In which Ellipses are Dealt with Handily

I’m making a user interface where people can draw a lasso select on an image, and I want to see if certain points in the image are within that lasso select. Now that I think about it, I could probably have done some form of polygon membership test (e.g. raycasting) for each of the points that I wanted to check, with the points of the lasso forming the polygon, but that has a few problems. One of them is that the ends of the lasso can overlap, but that can be handled by e.g. a convex hull. In fact, I may end up doing that, because the current approach has the problem that it can’t handle an arbitrarily-shaped lasso selection.

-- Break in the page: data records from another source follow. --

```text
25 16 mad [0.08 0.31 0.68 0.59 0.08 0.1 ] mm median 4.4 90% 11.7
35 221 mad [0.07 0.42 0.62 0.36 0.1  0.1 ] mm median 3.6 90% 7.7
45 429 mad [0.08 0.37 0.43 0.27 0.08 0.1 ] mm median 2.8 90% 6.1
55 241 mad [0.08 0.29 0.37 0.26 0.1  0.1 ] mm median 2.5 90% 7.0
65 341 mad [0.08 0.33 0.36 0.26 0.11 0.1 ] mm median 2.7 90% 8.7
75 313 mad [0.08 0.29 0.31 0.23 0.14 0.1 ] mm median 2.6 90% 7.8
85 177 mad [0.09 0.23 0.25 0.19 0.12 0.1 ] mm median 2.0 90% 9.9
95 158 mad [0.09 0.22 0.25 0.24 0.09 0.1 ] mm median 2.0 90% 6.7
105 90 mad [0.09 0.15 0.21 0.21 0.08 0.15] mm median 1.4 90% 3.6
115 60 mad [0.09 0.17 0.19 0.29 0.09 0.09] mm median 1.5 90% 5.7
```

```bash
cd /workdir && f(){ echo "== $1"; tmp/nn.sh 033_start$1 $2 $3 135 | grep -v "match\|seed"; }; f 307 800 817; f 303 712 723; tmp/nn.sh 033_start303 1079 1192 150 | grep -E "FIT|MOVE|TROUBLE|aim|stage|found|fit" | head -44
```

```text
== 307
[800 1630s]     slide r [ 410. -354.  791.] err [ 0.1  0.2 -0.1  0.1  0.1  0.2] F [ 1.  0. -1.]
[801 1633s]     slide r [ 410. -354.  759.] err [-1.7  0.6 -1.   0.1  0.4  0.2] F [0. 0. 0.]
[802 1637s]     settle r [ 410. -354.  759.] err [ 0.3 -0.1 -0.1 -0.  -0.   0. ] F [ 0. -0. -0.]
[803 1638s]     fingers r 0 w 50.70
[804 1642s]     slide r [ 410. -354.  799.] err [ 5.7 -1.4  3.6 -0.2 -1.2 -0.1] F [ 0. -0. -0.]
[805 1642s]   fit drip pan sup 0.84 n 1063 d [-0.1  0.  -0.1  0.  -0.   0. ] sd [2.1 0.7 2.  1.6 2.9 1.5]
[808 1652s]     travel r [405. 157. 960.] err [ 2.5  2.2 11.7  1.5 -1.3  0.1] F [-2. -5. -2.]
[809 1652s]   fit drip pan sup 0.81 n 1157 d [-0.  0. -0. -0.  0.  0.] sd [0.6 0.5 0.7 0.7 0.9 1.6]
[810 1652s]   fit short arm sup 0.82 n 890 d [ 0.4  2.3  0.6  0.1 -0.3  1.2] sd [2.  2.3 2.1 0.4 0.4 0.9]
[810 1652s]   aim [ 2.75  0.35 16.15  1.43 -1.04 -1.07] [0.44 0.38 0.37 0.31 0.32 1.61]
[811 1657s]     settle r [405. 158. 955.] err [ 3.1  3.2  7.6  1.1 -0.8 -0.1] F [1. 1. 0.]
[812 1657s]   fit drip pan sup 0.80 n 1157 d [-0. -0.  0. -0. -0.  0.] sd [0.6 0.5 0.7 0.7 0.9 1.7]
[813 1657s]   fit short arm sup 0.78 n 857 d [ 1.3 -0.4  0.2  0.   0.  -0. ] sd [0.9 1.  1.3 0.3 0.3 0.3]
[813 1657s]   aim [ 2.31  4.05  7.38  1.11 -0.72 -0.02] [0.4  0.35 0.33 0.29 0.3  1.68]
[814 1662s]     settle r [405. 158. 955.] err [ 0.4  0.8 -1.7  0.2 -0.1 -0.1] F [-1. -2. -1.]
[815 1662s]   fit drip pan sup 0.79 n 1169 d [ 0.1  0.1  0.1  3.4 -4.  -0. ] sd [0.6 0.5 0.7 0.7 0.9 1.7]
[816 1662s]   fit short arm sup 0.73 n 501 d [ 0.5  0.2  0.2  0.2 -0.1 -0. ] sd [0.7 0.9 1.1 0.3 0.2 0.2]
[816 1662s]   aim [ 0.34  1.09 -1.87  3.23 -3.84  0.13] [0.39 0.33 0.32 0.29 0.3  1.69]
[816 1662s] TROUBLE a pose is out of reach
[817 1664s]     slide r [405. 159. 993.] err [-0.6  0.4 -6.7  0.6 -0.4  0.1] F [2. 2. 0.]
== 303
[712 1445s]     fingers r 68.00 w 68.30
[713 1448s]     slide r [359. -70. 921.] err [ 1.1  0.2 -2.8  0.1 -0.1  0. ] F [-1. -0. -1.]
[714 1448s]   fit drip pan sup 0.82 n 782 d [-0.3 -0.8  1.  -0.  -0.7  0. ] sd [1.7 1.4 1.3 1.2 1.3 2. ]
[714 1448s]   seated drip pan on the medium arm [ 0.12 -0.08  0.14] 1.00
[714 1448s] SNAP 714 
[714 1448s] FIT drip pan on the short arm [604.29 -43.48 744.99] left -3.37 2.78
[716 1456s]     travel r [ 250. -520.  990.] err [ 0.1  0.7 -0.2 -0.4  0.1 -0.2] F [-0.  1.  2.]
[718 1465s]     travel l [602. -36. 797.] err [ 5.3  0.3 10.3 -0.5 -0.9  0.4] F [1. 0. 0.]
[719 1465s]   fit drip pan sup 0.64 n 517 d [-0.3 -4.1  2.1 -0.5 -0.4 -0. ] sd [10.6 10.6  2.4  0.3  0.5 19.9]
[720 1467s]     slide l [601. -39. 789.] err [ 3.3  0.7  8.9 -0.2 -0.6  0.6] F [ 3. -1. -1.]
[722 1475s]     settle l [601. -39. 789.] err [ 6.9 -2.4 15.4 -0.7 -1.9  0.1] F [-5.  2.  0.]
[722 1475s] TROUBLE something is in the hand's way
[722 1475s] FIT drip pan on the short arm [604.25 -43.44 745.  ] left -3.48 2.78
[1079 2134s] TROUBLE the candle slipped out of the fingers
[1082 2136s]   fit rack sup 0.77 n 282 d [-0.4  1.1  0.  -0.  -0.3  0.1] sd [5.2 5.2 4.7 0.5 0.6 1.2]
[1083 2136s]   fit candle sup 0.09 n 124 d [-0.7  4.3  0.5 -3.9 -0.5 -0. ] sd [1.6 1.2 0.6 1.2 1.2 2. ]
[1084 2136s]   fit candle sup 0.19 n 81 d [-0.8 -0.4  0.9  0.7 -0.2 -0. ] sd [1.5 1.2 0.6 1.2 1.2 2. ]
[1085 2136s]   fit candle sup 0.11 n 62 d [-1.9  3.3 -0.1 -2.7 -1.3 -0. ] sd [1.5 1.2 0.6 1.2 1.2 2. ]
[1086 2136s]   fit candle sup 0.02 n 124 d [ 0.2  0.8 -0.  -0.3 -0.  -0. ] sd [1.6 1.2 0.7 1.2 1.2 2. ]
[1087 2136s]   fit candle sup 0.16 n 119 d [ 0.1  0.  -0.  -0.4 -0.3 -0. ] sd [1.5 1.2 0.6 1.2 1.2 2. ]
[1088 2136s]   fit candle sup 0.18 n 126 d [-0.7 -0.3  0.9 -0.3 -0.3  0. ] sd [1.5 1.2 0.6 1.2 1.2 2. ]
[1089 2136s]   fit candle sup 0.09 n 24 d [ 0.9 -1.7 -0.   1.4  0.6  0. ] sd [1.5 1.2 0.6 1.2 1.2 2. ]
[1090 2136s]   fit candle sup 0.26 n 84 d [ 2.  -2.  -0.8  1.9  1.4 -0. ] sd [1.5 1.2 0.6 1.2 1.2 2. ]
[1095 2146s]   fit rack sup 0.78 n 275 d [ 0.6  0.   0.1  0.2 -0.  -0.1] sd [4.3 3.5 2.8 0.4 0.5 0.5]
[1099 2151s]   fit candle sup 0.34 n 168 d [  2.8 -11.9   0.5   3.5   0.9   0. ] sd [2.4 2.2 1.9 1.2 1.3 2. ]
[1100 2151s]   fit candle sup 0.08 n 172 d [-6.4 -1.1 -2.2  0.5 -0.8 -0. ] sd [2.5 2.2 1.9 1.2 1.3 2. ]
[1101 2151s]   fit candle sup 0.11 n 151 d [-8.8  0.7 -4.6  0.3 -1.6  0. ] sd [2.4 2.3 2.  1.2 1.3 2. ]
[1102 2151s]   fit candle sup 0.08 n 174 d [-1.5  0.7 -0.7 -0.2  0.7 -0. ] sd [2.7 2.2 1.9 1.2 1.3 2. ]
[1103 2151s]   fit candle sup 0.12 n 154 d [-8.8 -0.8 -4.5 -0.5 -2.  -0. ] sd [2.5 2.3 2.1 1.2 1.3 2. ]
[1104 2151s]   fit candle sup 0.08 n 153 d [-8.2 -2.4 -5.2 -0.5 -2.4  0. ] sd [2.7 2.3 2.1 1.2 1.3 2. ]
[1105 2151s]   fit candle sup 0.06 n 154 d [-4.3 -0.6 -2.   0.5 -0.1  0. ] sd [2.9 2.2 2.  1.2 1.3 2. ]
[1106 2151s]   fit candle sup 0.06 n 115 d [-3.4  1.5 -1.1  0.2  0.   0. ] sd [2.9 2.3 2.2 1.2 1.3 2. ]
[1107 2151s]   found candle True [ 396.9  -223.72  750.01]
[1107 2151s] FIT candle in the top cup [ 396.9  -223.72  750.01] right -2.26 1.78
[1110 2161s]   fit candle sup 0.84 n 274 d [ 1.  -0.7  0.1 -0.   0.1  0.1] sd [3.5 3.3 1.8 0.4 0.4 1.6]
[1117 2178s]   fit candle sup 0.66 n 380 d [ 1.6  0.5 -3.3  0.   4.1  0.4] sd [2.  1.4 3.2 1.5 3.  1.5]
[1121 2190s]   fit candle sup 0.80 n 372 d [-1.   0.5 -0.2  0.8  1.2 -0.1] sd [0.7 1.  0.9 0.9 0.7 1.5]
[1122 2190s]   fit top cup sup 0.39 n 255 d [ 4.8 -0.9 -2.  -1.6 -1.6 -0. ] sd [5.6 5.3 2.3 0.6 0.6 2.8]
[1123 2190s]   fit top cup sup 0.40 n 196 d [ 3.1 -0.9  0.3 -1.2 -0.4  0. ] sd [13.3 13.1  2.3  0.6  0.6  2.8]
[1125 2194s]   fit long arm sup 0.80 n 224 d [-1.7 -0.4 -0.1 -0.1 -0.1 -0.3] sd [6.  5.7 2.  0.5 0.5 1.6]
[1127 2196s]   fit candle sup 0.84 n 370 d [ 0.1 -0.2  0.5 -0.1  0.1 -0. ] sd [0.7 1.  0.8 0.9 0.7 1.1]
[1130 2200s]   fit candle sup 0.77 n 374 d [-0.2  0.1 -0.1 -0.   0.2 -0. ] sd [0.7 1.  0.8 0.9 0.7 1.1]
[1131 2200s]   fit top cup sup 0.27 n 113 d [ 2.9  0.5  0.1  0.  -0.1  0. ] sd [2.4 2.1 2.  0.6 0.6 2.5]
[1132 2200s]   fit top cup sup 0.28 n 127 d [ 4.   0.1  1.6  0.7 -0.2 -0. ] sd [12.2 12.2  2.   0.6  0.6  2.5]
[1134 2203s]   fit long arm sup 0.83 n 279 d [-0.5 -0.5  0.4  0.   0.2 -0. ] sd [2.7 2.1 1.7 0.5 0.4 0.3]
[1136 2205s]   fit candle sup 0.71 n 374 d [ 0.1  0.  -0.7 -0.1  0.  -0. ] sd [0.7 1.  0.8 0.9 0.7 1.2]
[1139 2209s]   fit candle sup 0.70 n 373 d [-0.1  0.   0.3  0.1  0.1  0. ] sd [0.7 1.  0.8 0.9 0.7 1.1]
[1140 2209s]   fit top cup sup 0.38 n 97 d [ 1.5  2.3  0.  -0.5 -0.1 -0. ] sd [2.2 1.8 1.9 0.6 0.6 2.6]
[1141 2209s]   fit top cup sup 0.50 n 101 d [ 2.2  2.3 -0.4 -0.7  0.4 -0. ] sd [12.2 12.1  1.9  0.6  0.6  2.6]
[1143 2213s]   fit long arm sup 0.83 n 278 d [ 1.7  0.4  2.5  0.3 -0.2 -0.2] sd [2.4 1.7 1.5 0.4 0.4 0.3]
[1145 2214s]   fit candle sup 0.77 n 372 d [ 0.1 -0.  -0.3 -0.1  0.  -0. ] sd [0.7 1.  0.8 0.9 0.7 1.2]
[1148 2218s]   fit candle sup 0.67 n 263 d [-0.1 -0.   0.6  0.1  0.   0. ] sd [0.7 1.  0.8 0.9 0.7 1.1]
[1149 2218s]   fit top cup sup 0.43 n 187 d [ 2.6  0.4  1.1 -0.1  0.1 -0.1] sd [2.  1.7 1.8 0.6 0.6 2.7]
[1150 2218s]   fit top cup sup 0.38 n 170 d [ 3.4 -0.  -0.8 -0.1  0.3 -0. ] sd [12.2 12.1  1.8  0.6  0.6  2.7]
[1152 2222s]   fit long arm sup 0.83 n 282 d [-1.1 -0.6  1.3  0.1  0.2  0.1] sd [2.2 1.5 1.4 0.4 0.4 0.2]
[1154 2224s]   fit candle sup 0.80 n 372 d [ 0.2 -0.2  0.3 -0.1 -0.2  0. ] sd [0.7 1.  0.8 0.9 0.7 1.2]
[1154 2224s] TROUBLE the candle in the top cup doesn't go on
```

What I ended up doing as a first cut, however, has some other useful properties. I had the software find a minimum enclosing ellipse of the points for the lasso selection, and then tested the points I wanted checked to see if they were inside the ellipse.

 

def min_bounding_oval(points, tolerance=0.01):
  #Create a numpy 2xN matrix from a list of 2D points
  P = np.matrix(points).T

  # Pseudocode from https:#stackoverflow.com/questions/1768197/bounding-ellipse
  # Pythonificiation by me
  # Input: A 2xN matrix P storing N 2D points 
  #        and tolerance = tolerance for error.
  # Output: The equation of the ellipse in the matrix form, 
  #         i.e. a 2x2 matrix A and a 2x1 vector C representing 
  #         the center of the ellipse.

  # Dimension of the points
  d = 2;   
  # Number of points
  N = len(points);  

  # Add a row of 1s to the 2xN matrix P - so Q is 3xN now.
  Q = np.vstack([P,np.ones((1,N))]) 

  # Initialize
  count = 1;
  err = 1;
  #u is an Nx1 vector where each element is 1/N
  u = (1.0/N) * np.ones((N,1))

  # Khachiyan Algorithm
  while err > tolerance:
    # Matrix multiplication: 
    X = Q * np.diagflat(u) * Q.T

    M = np.diagonal(Q.T * X.I * Q)

    # Find the value and location of the maximum element in the vector M
    maximum = M.max()
    j = np.argmax(M);

    # Calculate the step size for the ascent
    step_size = (maximum - d -1)/((d+1)*(maximum-1));

    # Calculate the new_u:
    # Take the vector u, and multiply all the elements in it by (1-step_size)
    new_u = (1 - step_size) * u ;

    # Increment the jth element of new_u by step_size
    new_u[j] = new_u[j] + step_size;

    # Store the error by taking finding the square root of the SSD 
    # between new_u and u
    err = math.sqrt(((new_u - u)**2).sum());
    
    # Increment count and replace u
    count = count + 1;
    u = new_u;

  # Put the elements of the vector u into the diagonal of a matrix
  # U with the rest of the elements as 0
  U = np.diagflat(u);

  # Compute the A-matrix
  A = (1.0/d) * (P * U * P.T - (P * u)*(P*u).T ).I

  # And the center,
  c = P * u

  return [A, c]

That gets me A, a 2×2 matrix representing the ellipse and c, a 2×1 matrix representing the center of the ellipse.

To check if a point is in the ellipse, some fiddling has to be done to A.

  
#Convert A to a whitening matrix (W = A**-1/2)
w, v = np.linalg.eig(A)
D = np.diagflat(w)
W = v * np.sqrt(D) * v.I

#Subtract the center of the ellipse and use the whitening matrix
#tag_x and tag_y are the x and y positions of the point to check
p = np.matrix([[tag_x],[tag_y]])
p_center = p - c
p_white = W * p_center

#Check if the whitened point is in the ellipse
if np.linalg.norm(p_white) <= 1:
     return True #or whatever you want to do with it

Note that I haven’t proven this code correct or anything, just run it and had it work for me.